Specifically, the THC receptors in dogs are located in a part of the brain called cerebellum. This area is in charge of balance and equilibrium. And, as you read above, these THC receptors are abundant in dogs. So when your curious and faithful friend ingests a high amount of this cannabinoid, it will start to lose its balance and fall uncontrollably. This is called, as said by Dr. Silver, “Static Ataxia”.

However, Dr. Silver recommends that a very, very small dose of THC can be a good place to start: 0.05 milligrams per pound of your pet’s body weight. But you have to be careful and be alert to see the side effects. If after two hours your dog starts acting dizzy, its eyes get red and loses its balance, the dose is too high. If these symptoms don’t show, then you’re good to go.

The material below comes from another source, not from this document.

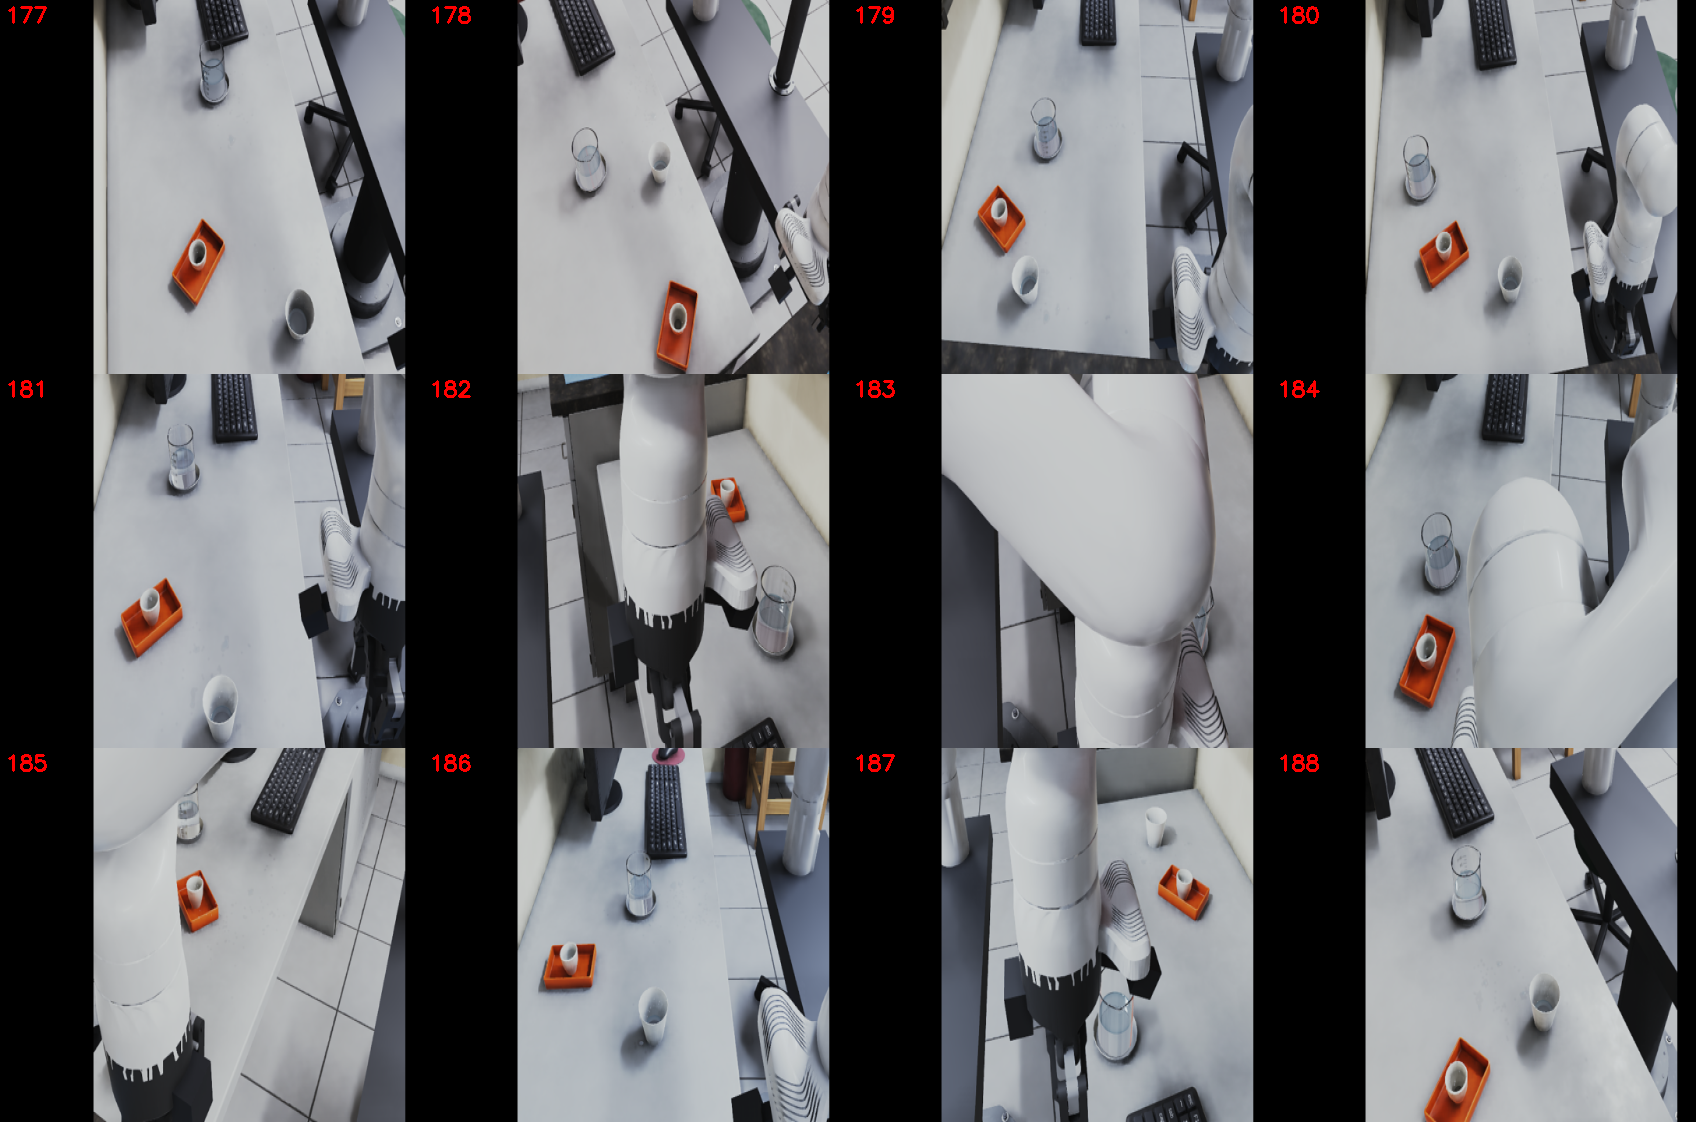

In hemp derivatives, high in CBD, the correct dose Dr. Silver recommends is 0.05mg/pound twice a day. It’s better to start with a small dose and then start increasing it over the weeks.

CBD for Pets: The right dossage

As you can see, cannabinoids can have medicinal uses for pets as well as humans. CB1 and CB2 receptors, when unlocked by THC or CBD, trigger a series of responses in the body only possible because of the ECS, present in all vertebrates. Although THC can be extremely lethal to your dog, CBD has a lot of medical benefits and almost no side effects (other than the munchies). But, if you are considering CBD as a treatment for your pet, you have to be very careful with dosage. Consult your vet, and start with small proportions and increase gradually.